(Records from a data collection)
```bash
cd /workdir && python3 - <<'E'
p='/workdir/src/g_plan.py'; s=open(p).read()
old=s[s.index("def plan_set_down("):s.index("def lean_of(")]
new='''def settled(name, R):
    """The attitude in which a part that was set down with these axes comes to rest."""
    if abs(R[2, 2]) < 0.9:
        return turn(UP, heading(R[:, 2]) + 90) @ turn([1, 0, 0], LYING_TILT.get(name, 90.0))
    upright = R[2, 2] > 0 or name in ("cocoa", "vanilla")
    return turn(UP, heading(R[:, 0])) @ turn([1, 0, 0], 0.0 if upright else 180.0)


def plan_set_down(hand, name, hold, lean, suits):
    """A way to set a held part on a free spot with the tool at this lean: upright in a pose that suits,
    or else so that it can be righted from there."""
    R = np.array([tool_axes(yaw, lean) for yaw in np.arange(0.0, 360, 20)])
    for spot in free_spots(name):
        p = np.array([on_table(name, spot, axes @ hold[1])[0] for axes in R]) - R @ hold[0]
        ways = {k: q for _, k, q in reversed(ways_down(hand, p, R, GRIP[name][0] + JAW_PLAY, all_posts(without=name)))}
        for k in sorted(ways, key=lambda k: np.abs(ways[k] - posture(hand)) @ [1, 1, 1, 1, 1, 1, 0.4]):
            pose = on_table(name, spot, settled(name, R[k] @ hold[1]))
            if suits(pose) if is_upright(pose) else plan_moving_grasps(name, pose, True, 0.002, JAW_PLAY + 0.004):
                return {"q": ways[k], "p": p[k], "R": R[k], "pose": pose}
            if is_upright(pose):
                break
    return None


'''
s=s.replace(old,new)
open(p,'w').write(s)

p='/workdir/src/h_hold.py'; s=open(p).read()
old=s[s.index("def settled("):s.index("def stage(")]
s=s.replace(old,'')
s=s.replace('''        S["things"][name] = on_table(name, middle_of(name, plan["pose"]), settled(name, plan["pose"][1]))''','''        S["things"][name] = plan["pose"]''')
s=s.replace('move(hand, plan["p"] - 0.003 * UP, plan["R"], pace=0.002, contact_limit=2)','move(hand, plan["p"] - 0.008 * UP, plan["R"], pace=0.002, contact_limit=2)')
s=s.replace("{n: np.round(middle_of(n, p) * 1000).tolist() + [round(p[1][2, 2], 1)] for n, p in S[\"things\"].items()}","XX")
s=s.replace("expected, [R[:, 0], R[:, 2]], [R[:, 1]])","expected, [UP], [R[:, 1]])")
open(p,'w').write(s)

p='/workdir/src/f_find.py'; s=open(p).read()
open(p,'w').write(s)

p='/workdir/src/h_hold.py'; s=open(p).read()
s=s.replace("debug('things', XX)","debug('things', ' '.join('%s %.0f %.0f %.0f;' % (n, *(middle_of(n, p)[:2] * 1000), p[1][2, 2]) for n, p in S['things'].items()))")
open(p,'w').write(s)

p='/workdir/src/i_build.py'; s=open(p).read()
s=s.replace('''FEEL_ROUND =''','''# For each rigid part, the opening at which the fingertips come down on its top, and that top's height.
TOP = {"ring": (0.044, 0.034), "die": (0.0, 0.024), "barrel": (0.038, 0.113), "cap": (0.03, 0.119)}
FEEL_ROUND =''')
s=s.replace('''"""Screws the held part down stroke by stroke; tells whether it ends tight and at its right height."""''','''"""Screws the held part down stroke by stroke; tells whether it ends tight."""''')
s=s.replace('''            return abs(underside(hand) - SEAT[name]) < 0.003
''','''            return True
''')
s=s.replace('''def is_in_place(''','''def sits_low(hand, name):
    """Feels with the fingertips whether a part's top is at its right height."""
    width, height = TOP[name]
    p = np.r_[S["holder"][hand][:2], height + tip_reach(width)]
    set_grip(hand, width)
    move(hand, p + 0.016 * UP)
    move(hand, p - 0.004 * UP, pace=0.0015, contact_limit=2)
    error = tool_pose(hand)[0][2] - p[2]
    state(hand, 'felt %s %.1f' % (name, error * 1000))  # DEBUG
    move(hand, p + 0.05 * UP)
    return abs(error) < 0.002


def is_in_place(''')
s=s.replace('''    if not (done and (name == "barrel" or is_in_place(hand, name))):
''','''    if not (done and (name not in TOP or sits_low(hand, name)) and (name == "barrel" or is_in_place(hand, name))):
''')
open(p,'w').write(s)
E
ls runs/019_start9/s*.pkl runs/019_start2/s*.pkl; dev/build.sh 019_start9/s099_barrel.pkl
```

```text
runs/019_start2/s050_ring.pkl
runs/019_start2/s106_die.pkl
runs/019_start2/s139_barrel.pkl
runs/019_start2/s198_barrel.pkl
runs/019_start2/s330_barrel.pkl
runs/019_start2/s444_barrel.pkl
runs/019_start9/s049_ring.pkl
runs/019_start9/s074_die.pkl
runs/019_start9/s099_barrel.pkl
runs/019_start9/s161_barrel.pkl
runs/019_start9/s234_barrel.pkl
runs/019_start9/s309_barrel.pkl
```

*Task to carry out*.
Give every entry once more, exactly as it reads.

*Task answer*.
```bash
cd /workdir && python3 - <<'E'
p='/workdir/src/g_plan.py'; s=open(p).read()
old=s[s.index("def plan_set_down("):s.index("def lean_of(")]
new='''def settled(name, R):
    """The attitude in which a part that was set down with these axes comes to rest."""
    if abs(R[2, 2]) < 0.9:
        return turn(UP, heading(R[:, 2]) + 90) @ turn([1, 0, 0], LYING_TILT.get(name, 90.0))
    upright = R[2, 2] > 0 or name in ("cocoa", "vanilla")
    return turn(UP, heading(R[:, 0])) @ turn([1, 0, 0], 0.0 if upright else 180.0)


def plan_set_down(hand, name, hold, lean, suits):
    """A way to set a held part on a free spot with the tool at this lean: upright in a pose that suits,
    or else so that it can be righted from there."""
    R = np.array([tool_axes(yaw, lean) for yaw in np.arange(0.0, 360, 20)])
    for spot in free_spots(name):
        p = np.array([on_table(name, spot, axes @ hold[1])[0] for axes in R]) - R @ hold[0]
        ways = {k: q for _, k, q in reversed(ways_down(hand, p, R, GRIP[name][0] + JAW_PLAY, all_posts(without=name)))}
        for k in sorted(ways, key=lambda k: np.abs(ways[k] - posture(hand)) @ [1, 1, 1, 1, 1, 1, 0.4]):
            pose = on_table(name, spot, settled(name, R[k] @ hold[1]))
            if suits(pose) if is_upright(pose) else plan_moving_grasps(name, pose, True, 0.002, JAW_PLAY + 0.004):
                return {"q": ways[k], "p": p[k], "R": R[k], "pose": pose}
            if is_upright(pose):
                break
    return None


'''
s=s.replace(old,new)
open(p,'w').write(s)

p='/workdir/src/h_hold.py'; s=open(p).read()
old=s[s.index("def settled("):s.index("def stage(")]
s=s.replace(old,'')
s=s.replace('''        S["things"][name] = on_table(name, middle_of(name, plan["pose"]), settled(name, plan["pose"][1]))''','''        S["things"][name] = plan["pose"]''')
s=s.replace('move(hand, plan["p"] - 0.003 * UP, plan["R"], pace=0.002, contact_limit=2)','move(hand, plan["p"] - 0.008 * UP, plan["R"], pace=0.002, contact_limit=2)')
s=s.replace("{n: np.round(middle_of(n, p) * 1000).tolist() + [round(p[1][2, 2], 1)] for n, p in S[\"things\"].items()}","XX")
s=s.replace("expected, [R[:, 0], R[:, 2]], [R[:, 1]])","expected, [UP], [R[:, 1]])")
open(p,'w').write(s)

p='/workdir/src/f_find.py'; s=open(p).read()
open(p,'w').write(s)

p='/workdir/src/h_hold.py'; s=open(p).read()
s=s.replace("debug('things', XX)","debug('things', ' '.join('%s %.0f %.0f %.0f;' % (n, *(middle_of(n, p)[:2] * 1000), p[1][2, 2]) for n, p in S['things'].items()))")
open(p,'w').write(s)

p='/workdir/src/i_build.py'; s=open(p).read()
s=s.replace('''FEEL_ROUND =''','''# For each rigid part, the opening at which the fingertips come down on its top, and that top's height.
TOP = {"ring": (0.044, 0.034), "die": (0.0, 0.024), "barrel": (0.038, 0.113), "cap": (0.03, 0.119)}
FEEL_ROUND =''')
s=s.replace('''"""Screws the held part down stroke by stroke; tells whether it ends tight and at its right height."""''','''"""Screws the held part down stroke by stroke; tells whether it ends tight."""''')
s=s.replace('''            return abs(underside(hand) - SEAT[name]) < 0.003
''','''            return True
''')
s=s.replace('''def is_in_place(''','''def sits_low(hand, name):
    """Feels with the fingertips whether a part's top is at its right height."""
    width, height = TOP[name]
    p = np.r_[S["holder"][hand][:2], height + tip_reach(width)]
    set_grip(hand, width)
    move(hand, p + 0.016 * UP)
    move(hand, p - 0.004 * UP, pace=0.0015, contact_limit=2)
    error = tool_pose(hand)[0][2] - p[2]
    state(hand, 'felt %s %.1f' % (name, error * 1000))  # DEBUG
    move(hand, p + 0.05 * UP)
    return abs(error) < 0.002


def is_in_place(''')
s=s.replace('''    if not (done and (name == "barrel" or is_in_place(hand, name))):
''','''    if not (done and (name not in TOP or sits_low(hand, name)) and (name == "barrel" or is_in_place(hand, name))):
''')
open(p,'w').write(s)
E
ls runs/019_start9/s*.pkl runs/019_start2/s*.pkl; dev/build.sh 019_start9/s099_barrel.pkl
```

```text
runs/019_start2/s050_ring.pkl
runs/019_start2/s106_die.pkl
runs/019_start2/s139_barrel.pkl
runs/019_start2/s198_barrel.pkl
runs/019_start2/s330_barrel.pkl
runs/019_start2/s444_barrel.pkl
runs/019_start9/s049_ring.pkl
runs/019_start9/s074_die.pkl
runs/019_start9/s099_barrel.pkl
runs/019_start9/s161_barrel.pkl
runs/019_start9/s234_barrel.pkl
runs/019_start9/s309_barrel.pkl
```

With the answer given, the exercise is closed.